Chloroquine and hydroxychloroquine are anti-malarial medications also used against some auto-immune diseases. Chloroquine, along with hydroxychloroquine, was an early experimental treatment for COVID-19. Neither drug has been useful to prevent or treat SARS-CoV-2 infection. Administration of chloroquine or hydroxychloroquine to COVID-19 patients, either as monotherapies or in conjunction with azithromycin, has been associated with deleterious outcomes, such as QT prolongation. Scientific evidence does not substantiate the efficacy of hydroxychloroquine, with or without the addition of azithromycin, in the therapeutic management of COVID-19.

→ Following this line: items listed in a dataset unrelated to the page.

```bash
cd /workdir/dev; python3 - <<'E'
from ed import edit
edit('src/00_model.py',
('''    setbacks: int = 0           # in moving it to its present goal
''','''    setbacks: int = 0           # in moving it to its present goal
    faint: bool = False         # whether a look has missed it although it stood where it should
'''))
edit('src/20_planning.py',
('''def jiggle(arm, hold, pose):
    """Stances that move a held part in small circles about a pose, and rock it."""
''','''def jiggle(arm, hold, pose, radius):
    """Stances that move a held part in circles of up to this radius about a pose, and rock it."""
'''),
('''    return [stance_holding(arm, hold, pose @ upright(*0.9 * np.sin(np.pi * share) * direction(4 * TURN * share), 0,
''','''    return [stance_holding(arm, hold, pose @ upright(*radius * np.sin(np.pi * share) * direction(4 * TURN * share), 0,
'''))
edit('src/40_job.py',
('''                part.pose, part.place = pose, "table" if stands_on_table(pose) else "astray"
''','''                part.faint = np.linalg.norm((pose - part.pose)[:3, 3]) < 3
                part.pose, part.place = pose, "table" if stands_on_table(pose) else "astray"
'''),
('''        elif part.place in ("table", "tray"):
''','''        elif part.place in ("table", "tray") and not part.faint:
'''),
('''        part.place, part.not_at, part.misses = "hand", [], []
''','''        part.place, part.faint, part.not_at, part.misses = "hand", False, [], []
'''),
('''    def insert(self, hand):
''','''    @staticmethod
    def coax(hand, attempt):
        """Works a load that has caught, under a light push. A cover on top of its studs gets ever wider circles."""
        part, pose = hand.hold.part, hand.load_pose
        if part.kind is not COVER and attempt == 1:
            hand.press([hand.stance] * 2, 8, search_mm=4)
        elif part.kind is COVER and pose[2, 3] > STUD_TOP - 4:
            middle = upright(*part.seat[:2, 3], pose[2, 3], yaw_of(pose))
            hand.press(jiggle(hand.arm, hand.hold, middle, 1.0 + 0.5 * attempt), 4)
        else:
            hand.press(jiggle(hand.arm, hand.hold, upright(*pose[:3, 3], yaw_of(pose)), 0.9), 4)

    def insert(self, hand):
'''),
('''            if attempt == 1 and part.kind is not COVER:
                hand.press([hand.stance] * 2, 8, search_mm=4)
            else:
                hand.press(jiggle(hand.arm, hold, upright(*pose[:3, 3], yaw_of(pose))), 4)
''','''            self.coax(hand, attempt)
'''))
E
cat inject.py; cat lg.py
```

Cleavage of the SARS-CoV-2 S2 spike protein required for viral entry into cells can be accomplished by proteases TMPRSS2 located on the cell membrane, or by cathepsins (primarily cathepsin L) in endolysosomes. Hydroxychloroquine inhibits the action of cathepsin L in endolysosomes, but because cathepsin L cleavage is minor compared to TMPRSS2 cleavage, hydroxychloroquine does little to inhibit SARS-CoV-2 infection.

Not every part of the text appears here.